Hesti.id – 03 Juli 2026 | Presiden Prabowo Subianto baru-baru ini menyampaikan apresiasi yang tinggi terhadap kontribusi Polri dalam program Makan Bergizi Gratis (MBG). Dalam pidatonya pada Upacara Peringatan ke-80 Hari Bhayangkara di Cikeas, Bogor, Prabowo sebut dapur MBG Polri diakui lembaga dunia. Ia mengungkapkan bahwa dapur-dapur yang dibangun oleh Polri memiliki kualitas yang sangat baik dan telah mendapatkan pengakuan dari berbagai pihak, termasuk lembaga internasional.
Dalam kesempatan tersebut, Kapolri Jenderal Listyo Sigit Prabowo juga memaparkan bahwa Polri menargetkan pembangunan 1.500 Satuan Pelayanan Pemenuhan Gizi (SPPG) atau dapur MBG hingga akhir tahun 2026. Hingga saat ini, sudah ada 1.415 SPPG yang telah dibangun, di mana 828 di antaranya sudah beroperasi. Program ini diharapkan dapat melayani sekitar 3,5 juta penerima manfaat.

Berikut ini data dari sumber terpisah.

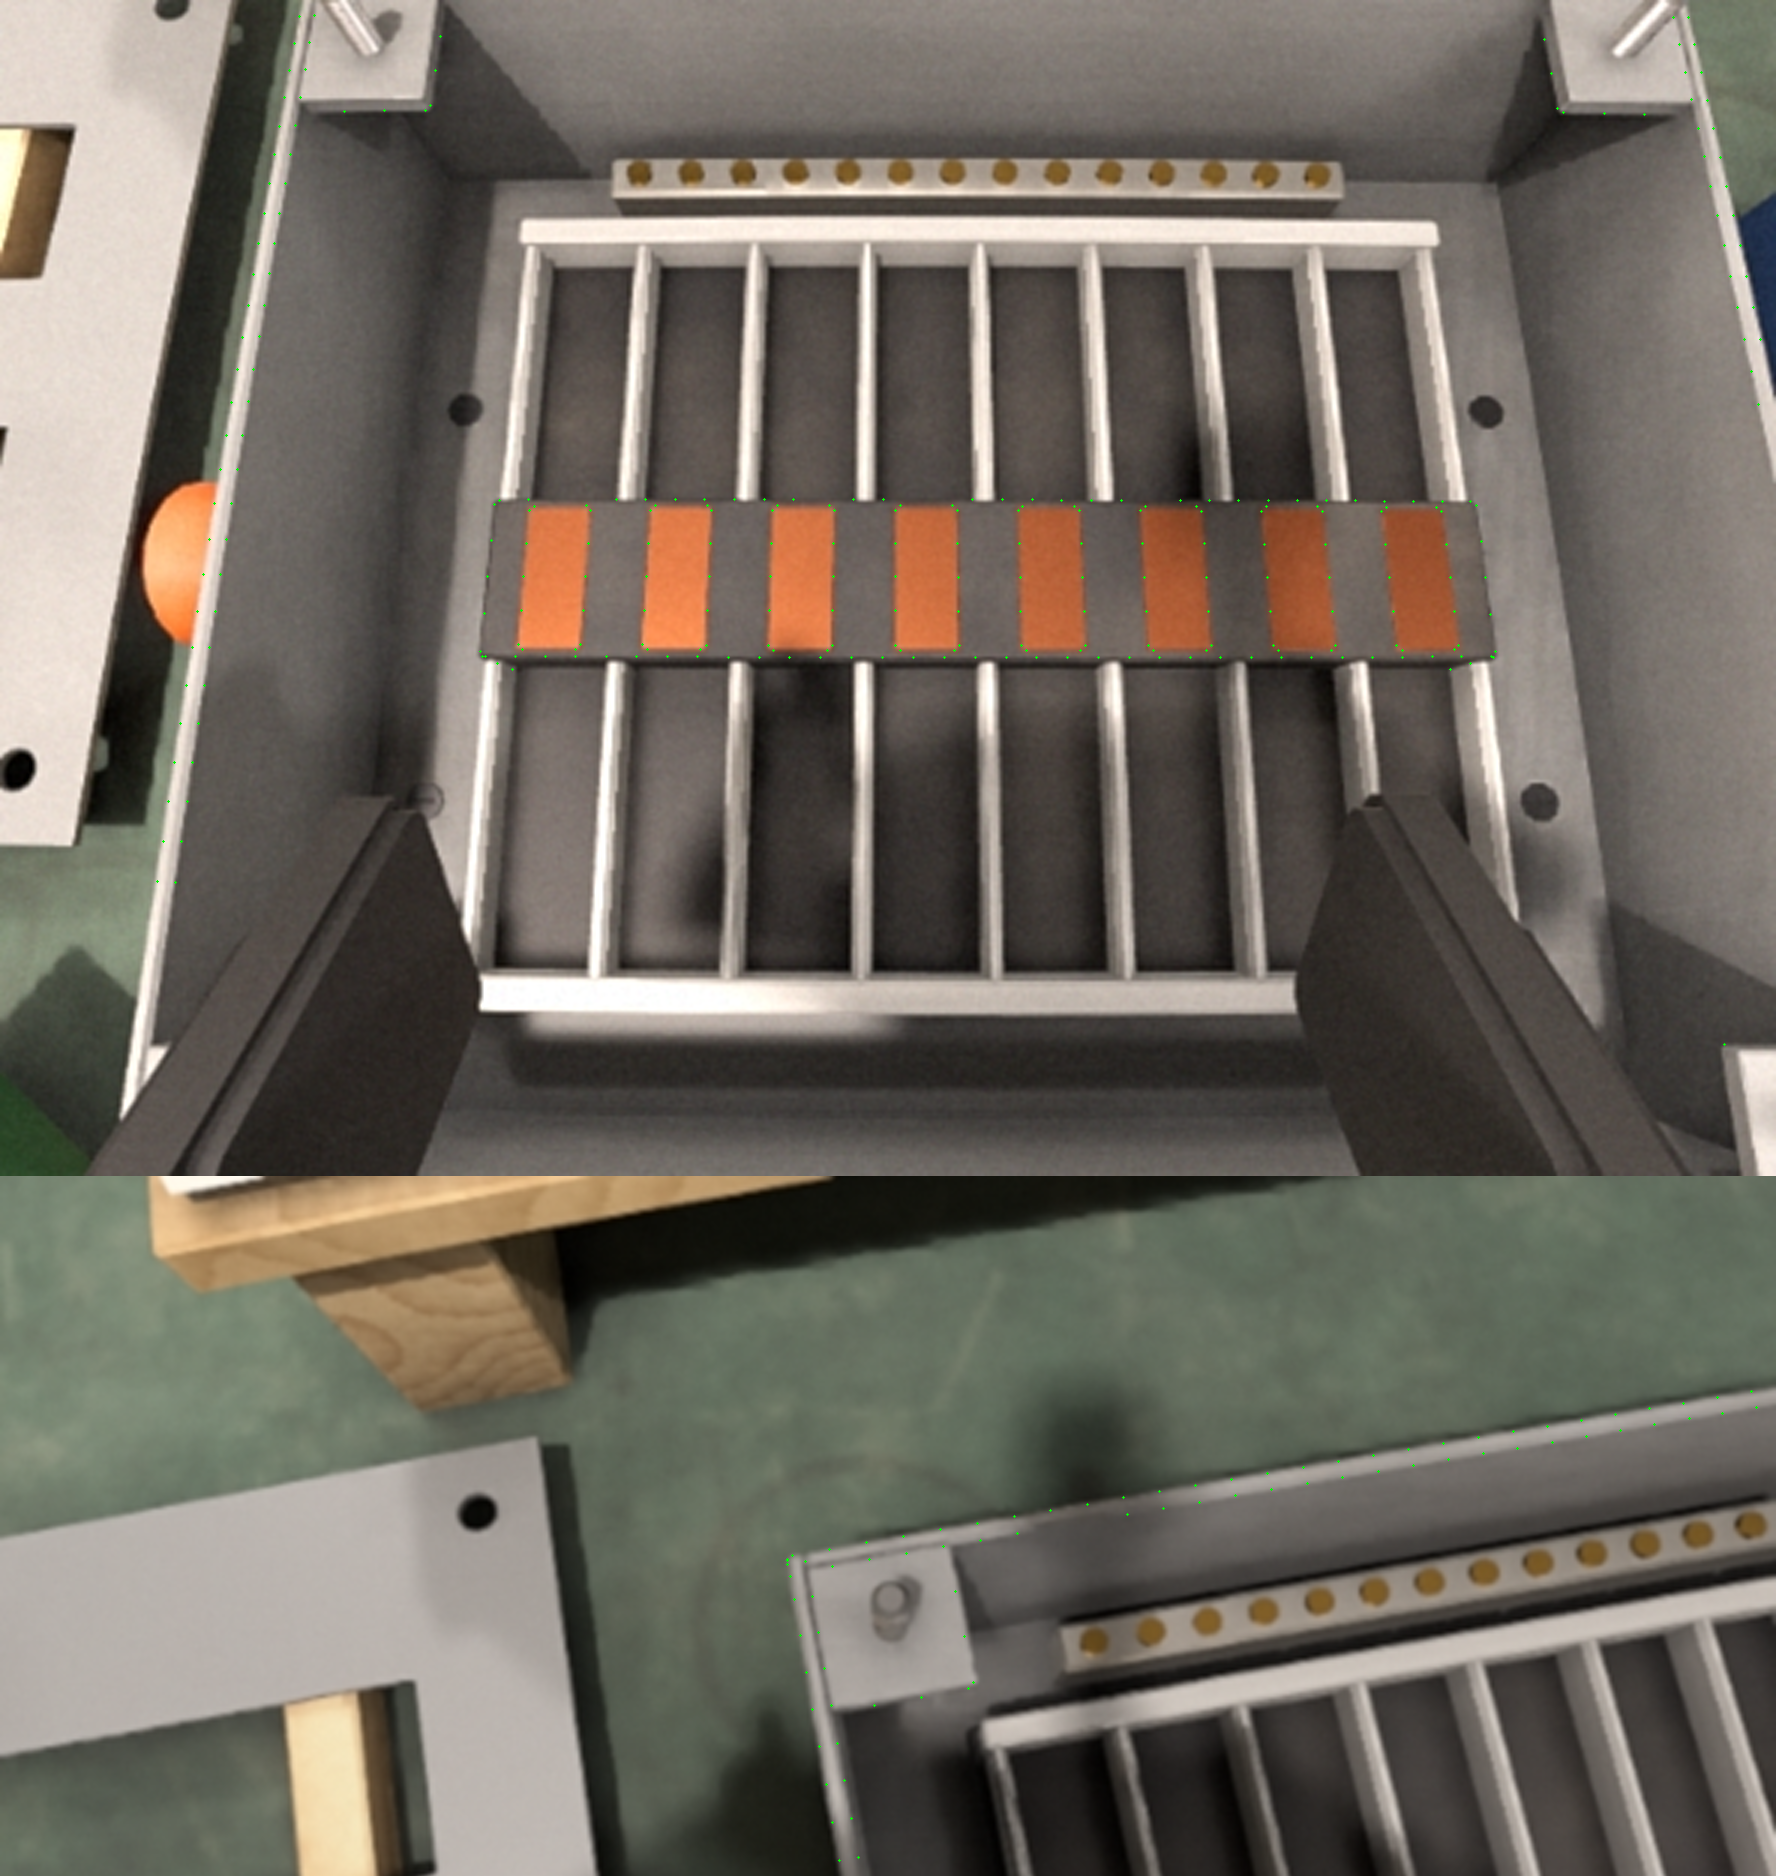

Prabowo menekankan pentingnya dukungan dari Polri dalam memperkuat ketahanan pangan nasional. Ia menyatakan, “Polri sudah aktif membangun lebih dari 1.000 satuan pelayanan pemenuhan gizi dan saya tidak ragu untuk mengatakan bahwa dapur-dapur yang dibangun oleh Polri adalah yang terbaik.” Pernyataan ini menunjukkan betapa pentingnya peran Polri dalam memastikan keberhasilan program gizi nasional.
Baca juga:
Namun, di tengah keberhasilan tersebut, Polri dan TNI juga menghadapi tantangan serius terkait dugaan keterlibatan anggotanya dalam kasus penyimpangan tata kelola program MBG. Kejaksaan Agung telah menetapkan Brigjen Polri Lalu Muhammad Iwan sebagai tersangka dalam kasus ini. Ia diduga terlibat dalam pengaturan markup harga pengadaan alat gizi, yang dapat merugikan program tersebut. Kasus ini telah menarik perhatian publik dan menimbulkan pertanyaan mengenai integritas institusi.
Irjen Johnny Eddizon Isir, Kadiv Humas Polri, menegaskan bahwa tidak akan ada impunitas bagi anggotanya yang terlibat dalam tindak pidana. “Polri akan bersikap tegas sesuai ketentuan kedinasan yang berlaku,” ujarnya. Pernyataan ini diharapkan dapat menenangkan masyarakat dan menunjukkan komitmen Polri dalam menegakkan hukum.
Prabowo sebut dapur MBG Polri diakui lembaga dunia bukan hanya sekedar ucapan, tetapi merupakan hasil dari kerja keras dan komitmen Polri dalam menjalankan tugasnya. Dengan adanya penilaian positif dari pihak internasional, diharapkan kepercayaan masyarakat terhadap program ini semakin meningkat. Dapur-dapur MBG Polri, yang dirancang dengan standar keamanan pangan yang ketat, menjadi contoh bagi program serupa di negara lain.
Kualitas dari SPPG yang dibangun oleh Polri juga mencerminkan profesionalisme dan dedikasi anggotanya dalam mendukung program pemerintah. Penerapan standar keamanan pangan, termasuk sertifikasi higiene dan pelatihan bagi tenaga masak, menunjukkan bahwa Polri tidak hanya fokus pada kuantitas, tetapi juga pada kualitas pelayanan.
Dengan pencapaian ini, kita berharap program Makan Bergizi Gratis dapat berjalan dengan baik dan memberikan manfaat bagi masyarakat, serta mengurangi masalah gizi buruk di Indonesia. Keberhasilan dapur MBG juga menjadi harapan baru bagi penguatan ketahanan pangan di tanah air.